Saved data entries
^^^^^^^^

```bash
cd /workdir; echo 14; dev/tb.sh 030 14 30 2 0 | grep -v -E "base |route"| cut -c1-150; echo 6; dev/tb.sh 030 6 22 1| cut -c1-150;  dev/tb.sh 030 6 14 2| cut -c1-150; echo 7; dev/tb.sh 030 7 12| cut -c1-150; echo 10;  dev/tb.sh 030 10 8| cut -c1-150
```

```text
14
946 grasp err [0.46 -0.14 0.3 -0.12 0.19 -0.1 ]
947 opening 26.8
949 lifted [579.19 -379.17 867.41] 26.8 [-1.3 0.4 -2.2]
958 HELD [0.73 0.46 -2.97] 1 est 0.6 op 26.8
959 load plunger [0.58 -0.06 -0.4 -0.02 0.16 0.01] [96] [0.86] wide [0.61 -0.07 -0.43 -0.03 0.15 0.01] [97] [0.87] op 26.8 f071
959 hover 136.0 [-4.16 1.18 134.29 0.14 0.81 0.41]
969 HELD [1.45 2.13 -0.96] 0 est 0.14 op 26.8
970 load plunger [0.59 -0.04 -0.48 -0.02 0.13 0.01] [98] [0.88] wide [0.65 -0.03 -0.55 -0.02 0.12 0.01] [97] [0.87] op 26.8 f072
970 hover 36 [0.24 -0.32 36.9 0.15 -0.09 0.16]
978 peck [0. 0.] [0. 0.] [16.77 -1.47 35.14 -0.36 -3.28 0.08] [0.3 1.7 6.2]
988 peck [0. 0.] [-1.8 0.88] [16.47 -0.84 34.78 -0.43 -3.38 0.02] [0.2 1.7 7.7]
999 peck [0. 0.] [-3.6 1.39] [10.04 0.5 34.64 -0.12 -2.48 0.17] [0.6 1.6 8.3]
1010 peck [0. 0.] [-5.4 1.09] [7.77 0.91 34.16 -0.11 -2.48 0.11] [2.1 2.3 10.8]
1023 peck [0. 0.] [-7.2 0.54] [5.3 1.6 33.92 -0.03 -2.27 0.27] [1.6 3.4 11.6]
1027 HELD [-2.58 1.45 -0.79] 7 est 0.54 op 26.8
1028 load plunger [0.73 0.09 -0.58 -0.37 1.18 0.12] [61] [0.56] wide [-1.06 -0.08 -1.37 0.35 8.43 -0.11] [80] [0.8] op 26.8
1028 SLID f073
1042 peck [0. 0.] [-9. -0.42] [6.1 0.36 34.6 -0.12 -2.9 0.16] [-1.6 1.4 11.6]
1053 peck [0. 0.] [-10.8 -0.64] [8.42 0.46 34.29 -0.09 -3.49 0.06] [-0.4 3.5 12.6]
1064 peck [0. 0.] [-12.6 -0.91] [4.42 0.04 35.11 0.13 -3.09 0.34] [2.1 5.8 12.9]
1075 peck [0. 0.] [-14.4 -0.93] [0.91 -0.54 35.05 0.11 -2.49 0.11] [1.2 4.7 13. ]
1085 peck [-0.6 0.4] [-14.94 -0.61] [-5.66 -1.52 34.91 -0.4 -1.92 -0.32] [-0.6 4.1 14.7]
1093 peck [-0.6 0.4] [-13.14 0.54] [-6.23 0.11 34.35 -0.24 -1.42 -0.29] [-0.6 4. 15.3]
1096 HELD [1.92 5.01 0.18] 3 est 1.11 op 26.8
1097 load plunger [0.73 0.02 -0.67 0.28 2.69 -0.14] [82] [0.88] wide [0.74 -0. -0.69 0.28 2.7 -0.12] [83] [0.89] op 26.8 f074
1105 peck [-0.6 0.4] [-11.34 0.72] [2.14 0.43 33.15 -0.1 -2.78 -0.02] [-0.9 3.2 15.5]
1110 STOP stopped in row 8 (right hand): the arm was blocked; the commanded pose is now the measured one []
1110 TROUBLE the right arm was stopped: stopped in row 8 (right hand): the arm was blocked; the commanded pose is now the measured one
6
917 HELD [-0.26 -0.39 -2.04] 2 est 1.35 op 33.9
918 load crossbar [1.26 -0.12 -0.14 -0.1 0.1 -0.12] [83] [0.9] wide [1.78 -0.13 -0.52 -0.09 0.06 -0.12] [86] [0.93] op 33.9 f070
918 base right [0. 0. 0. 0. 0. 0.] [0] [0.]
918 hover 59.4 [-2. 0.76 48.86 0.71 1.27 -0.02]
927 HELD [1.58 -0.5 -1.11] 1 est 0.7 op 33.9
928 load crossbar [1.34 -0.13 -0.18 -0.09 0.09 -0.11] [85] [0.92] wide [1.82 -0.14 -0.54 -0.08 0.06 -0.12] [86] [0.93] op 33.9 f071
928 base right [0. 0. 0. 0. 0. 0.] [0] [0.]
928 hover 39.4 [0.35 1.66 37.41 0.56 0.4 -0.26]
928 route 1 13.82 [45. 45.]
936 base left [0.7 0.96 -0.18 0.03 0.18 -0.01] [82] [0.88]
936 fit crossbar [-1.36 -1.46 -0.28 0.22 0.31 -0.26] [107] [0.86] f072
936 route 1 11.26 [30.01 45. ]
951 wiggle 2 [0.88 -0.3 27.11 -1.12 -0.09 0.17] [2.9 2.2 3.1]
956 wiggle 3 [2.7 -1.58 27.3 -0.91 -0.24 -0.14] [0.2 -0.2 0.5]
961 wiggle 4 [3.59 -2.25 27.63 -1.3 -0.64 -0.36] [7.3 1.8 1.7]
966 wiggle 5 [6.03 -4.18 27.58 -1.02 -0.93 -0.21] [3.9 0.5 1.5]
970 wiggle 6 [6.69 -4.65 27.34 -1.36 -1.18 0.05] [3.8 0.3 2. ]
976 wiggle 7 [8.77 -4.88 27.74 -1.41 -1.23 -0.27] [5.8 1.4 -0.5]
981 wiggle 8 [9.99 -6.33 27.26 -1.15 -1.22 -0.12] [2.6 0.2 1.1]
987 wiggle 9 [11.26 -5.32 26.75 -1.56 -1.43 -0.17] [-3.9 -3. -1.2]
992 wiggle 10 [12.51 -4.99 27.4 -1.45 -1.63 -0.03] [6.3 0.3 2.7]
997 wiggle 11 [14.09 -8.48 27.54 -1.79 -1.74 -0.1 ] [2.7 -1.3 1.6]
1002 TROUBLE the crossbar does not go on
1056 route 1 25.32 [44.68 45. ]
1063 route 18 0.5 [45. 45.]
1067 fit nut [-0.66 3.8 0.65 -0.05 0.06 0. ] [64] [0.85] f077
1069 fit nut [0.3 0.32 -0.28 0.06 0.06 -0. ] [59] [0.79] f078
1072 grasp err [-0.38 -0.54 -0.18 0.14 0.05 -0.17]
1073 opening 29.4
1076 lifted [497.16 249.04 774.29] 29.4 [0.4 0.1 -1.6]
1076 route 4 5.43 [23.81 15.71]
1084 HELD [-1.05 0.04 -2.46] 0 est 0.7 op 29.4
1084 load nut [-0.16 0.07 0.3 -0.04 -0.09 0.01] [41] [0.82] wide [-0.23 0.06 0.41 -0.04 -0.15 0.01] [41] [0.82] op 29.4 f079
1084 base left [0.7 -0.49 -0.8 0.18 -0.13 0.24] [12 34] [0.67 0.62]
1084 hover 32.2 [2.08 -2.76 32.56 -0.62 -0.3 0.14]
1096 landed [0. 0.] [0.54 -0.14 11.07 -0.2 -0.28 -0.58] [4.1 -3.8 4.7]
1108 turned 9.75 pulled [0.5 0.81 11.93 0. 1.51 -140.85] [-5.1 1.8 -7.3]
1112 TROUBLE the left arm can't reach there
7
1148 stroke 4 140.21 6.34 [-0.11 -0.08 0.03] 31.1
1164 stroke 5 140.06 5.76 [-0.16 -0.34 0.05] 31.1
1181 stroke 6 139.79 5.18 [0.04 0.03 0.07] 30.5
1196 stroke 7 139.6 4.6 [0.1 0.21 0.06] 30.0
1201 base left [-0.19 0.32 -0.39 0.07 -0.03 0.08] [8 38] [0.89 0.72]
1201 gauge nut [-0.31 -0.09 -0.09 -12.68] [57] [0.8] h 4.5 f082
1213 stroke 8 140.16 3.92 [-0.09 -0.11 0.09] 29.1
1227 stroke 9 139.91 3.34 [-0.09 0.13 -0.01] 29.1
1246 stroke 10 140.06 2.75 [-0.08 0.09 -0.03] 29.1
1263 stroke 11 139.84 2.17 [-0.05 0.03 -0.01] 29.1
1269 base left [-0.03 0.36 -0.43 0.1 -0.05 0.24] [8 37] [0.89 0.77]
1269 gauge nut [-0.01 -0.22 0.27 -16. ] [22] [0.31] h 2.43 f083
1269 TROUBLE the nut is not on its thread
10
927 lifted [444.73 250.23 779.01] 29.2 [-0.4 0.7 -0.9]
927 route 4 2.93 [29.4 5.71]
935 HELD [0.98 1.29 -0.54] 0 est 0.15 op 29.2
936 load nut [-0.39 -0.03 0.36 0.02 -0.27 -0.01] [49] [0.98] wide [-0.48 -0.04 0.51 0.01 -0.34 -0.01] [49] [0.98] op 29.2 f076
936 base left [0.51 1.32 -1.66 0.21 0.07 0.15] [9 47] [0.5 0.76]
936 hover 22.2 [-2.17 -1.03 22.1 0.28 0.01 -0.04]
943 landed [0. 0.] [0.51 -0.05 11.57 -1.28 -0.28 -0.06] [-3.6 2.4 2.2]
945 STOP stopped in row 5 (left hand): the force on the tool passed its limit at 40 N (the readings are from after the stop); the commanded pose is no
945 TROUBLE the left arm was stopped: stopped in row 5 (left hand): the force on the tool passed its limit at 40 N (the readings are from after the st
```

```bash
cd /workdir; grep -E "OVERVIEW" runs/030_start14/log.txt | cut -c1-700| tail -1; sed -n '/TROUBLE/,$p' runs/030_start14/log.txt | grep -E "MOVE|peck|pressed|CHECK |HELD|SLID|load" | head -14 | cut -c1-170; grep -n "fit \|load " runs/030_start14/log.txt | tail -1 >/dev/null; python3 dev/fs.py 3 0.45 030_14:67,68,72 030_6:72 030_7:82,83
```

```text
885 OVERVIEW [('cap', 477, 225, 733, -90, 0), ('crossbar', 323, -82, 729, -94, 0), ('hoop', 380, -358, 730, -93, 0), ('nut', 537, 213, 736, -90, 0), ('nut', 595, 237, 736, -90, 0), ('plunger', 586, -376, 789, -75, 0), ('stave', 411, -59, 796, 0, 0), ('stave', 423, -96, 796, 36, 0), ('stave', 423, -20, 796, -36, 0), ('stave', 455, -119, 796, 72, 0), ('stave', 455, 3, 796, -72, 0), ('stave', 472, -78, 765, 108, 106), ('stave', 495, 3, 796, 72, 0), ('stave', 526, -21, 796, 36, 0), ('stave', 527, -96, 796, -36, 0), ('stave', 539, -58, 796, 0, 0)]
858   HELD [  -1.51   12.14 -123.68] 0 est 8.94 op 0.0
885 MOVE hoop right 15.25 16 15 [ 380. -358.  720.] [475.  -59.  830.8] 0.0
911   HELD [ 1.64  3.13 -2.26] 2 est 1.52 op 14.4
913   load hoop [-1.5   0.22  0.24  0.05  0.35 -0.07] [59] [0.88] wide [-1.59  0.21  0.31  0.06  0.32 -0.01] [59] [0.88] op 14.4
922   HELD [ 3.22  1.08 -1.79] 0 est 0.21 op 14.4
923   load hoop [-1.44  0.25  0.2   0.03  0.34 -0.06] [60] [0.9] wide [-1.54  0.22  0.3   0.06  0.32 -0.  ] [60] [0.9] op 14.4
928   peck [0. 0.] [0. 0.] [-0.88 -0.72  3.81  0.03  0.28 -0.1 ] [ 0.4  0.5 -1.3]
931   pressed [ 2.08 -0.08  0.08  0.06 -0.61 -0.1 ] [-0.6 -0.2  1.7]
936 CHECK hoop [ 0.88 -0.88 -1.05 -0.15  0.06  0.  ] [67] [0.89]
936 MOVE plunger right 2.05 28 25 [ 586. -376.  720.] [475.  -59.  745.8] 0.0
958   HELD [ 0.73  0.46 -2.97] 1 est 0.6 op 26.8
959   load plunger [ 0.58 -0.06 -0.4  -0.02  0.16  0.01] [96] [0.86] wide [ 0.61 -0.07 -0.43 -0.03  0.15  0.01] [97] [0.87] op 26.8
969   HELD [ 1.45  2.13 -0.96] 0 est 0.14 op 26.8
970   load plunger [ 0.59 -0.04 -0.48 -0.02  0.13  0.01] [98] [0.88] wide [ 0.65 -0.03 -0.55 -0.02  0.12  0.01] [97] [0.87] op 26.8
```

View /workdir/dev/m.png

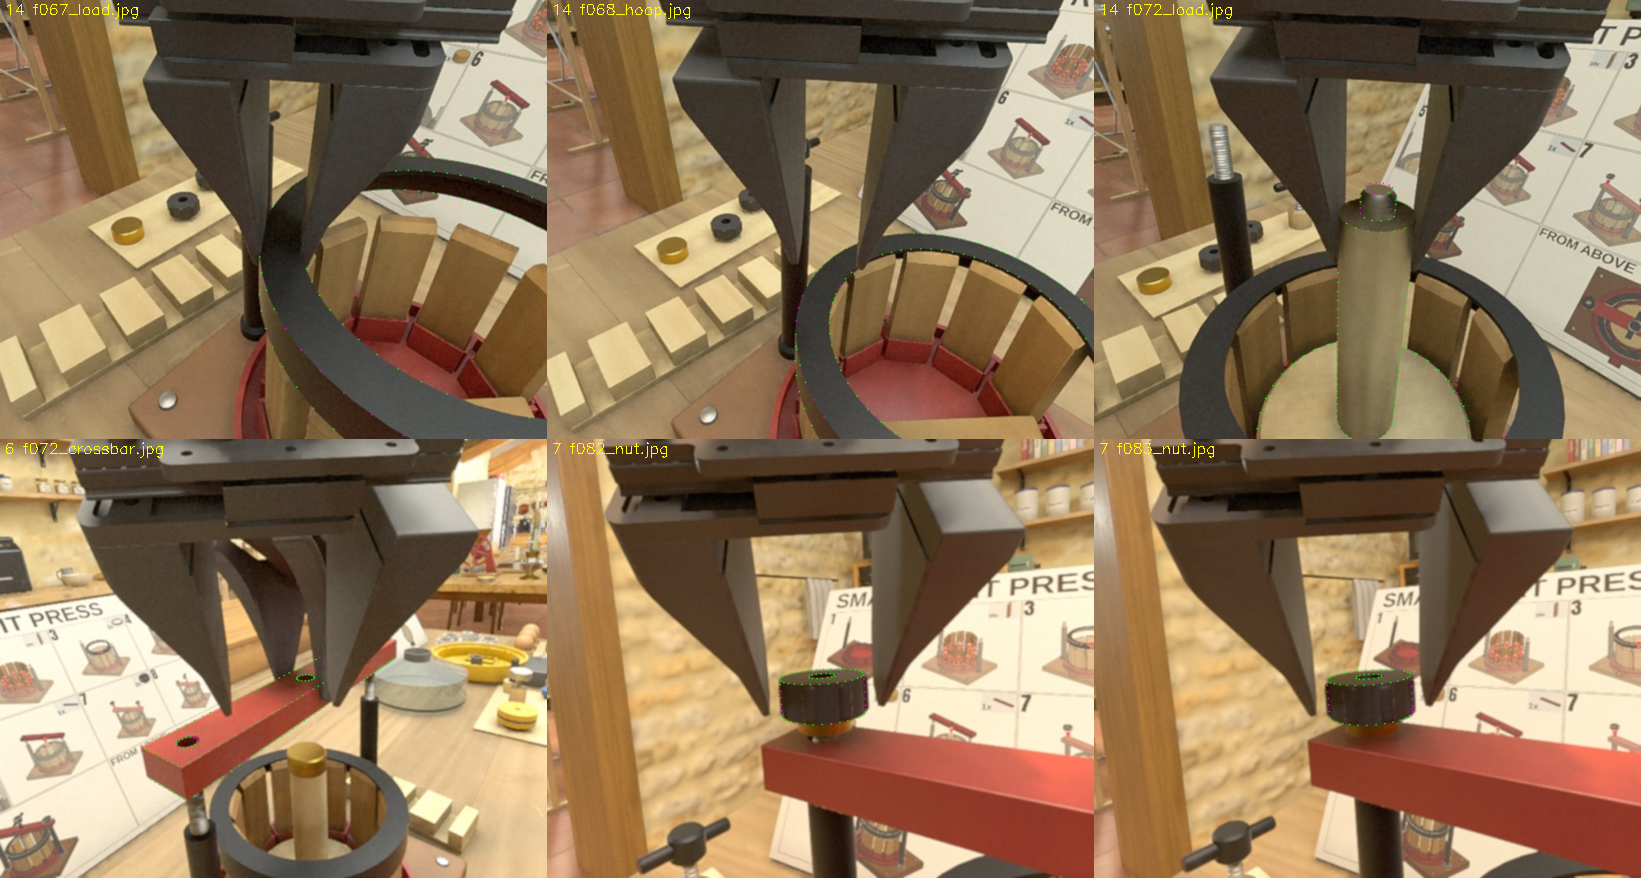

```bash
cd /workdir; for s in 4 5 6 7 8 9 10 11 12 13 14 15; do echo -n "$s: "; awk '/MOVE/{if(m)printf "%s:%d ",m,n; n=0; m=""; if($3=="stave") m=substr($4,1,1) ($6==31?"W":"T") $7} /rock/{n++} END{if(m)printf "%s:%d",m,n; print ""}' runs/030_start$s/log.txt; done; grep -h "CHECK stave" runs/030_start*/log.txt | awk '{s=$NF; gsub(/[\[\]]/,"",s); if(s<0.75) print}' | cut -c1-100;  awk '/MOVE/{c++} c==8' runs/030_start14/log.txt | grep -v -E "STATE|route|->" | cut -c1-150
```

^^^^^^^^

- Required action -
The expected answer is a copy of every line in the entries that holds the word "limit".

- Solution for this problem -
945 STOP stopped in row 5 (left hand): the force on the tool passed its limit at 40 N (the readings are from after the stop); the commanded pose is no
945 TROUBLE the left arm was stopped: stopped in row 5 (left hand): the force on the tool passed its limit at 40 N (the readings are from after the st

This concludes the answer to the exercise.